Von Gisèle Pelicot hört man, dass es ihr gut gehe. Sie lebt mit ihrem neuen Partner auf der Île de Ré, zurückgezogen. Der Mediendruck während des Prozesses in Avignon war immens gewesen, plötzlich stand die mutige Frau mitten in der Weltöffentlichkeit, bedrängt von allen Seiten.

Das Magazin  Time  nahm sie auf in ihre Liste der hundert einflussreichsten Menschen der Welt, weil sie mit ihrer Courage die öffentliche Wahrnehmung für ein breites Problem geschärft habe.
Das Magazin Time nahm sie auf in ihre Liste der hundert einflussreichsten Menschen der Welt, weil sie mit ihrer Courage die öffentliche Wahrnehmung für ein breites Problem geschärft habe. (Foto: Clement Mahoudeau/AFP)

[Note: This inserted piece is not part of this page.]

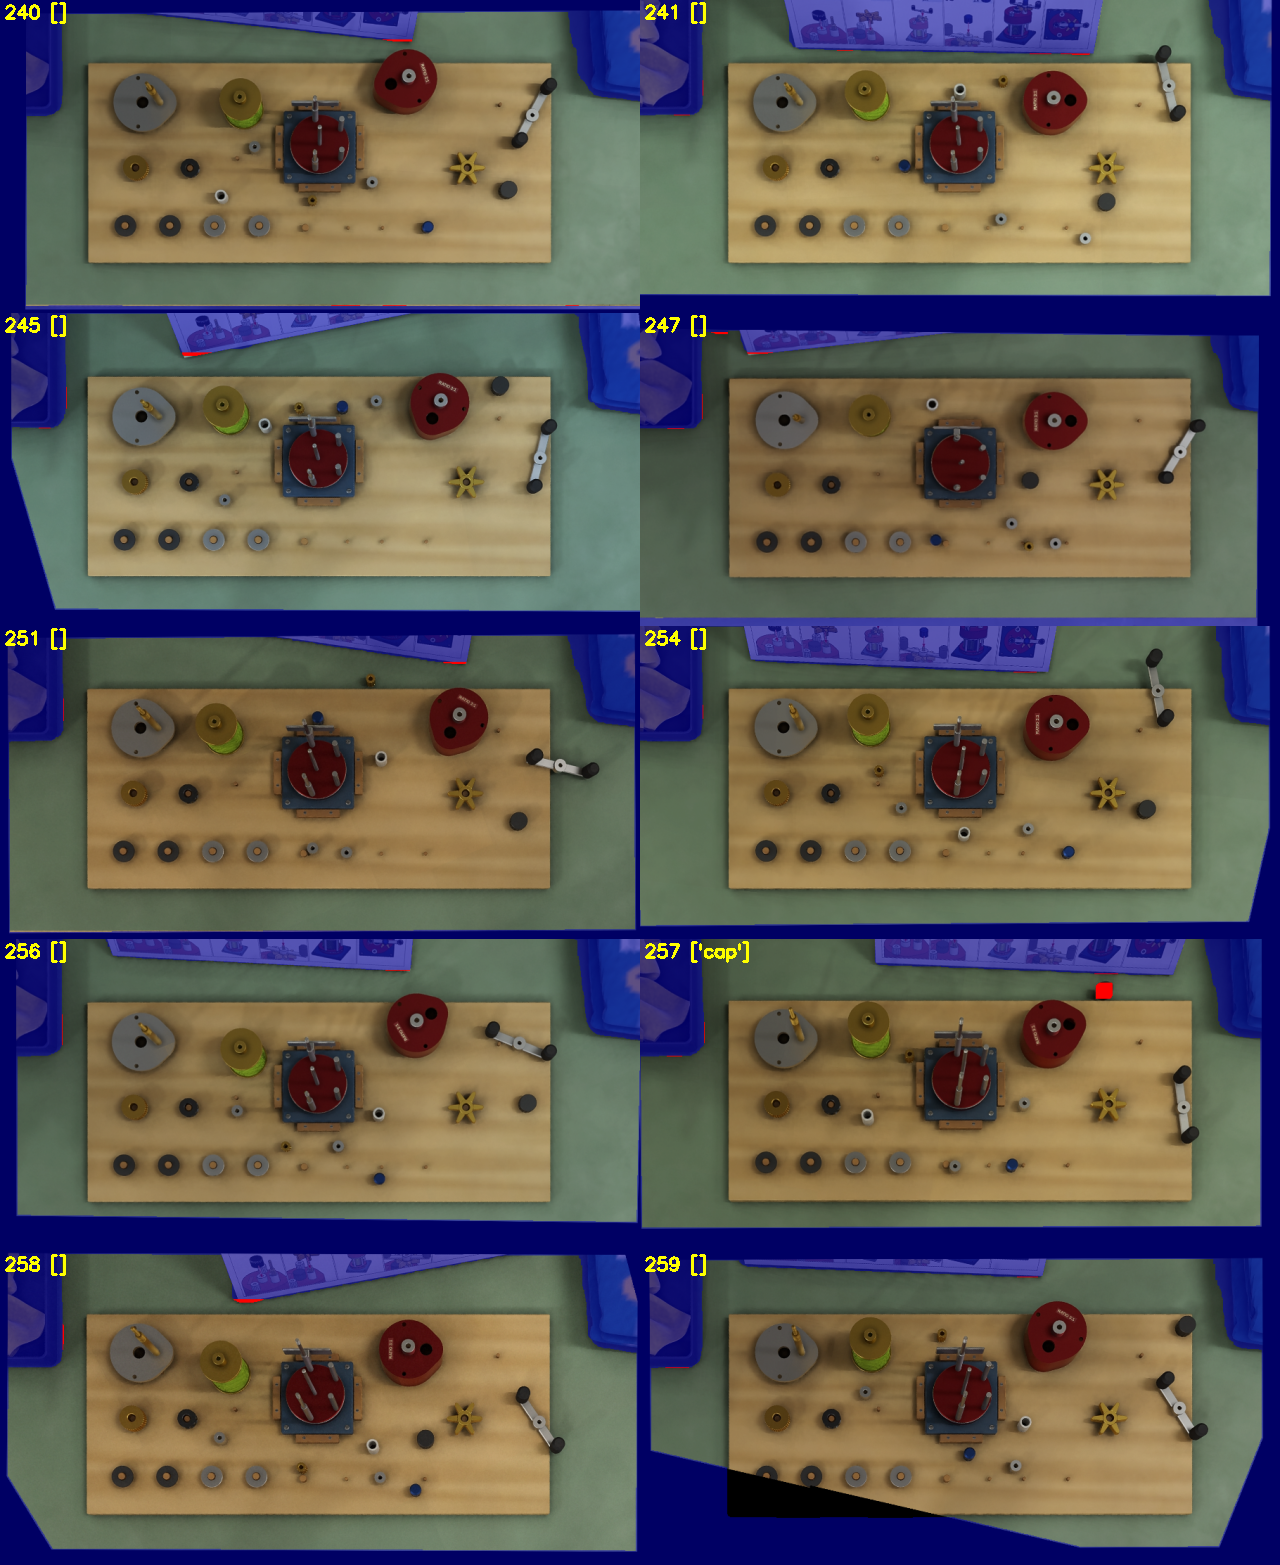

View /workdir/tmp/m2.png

Das Magazin Time nahm sie auf in ihre Liste der hundert einflussreichsten Menschen der Welt, weil sie mit ihrer Courage die öffentliche Wahrnehmung für ein breites Problem geschärft habe. Sie erhielt Preise, auch die Légion d’honneur, Frankreichs höchste Auszeichnung.

Alle Interviewanfragen schlug sie aus, ihre Geschichte will sie selber erzählen. Mit der Hilfe einer Journalistin schreibt Gisèle Pelicot ein Buch, ihre Memoiren, die am kommenden 17. Februar herauskommen sollen, in zwanzig Sprachen gleichzeitig. Der Titel ist schon bestimmt, im Original: „Et la joie de vivre“. In der deutschen Fassung wird es „Eine Hymne auf das Leben“ heißen.

Ihr französischer Verlag Flammarion schrieb dazu, Gisèle Pelicot wollen allen, die schwierige Zeiten durchleben, eine „Botschaft der Hoffnung“ vermitteln, ebenso wie all jenen, die sie in diesen Herbstwochen des Jahres 2024 unterstützt hätten.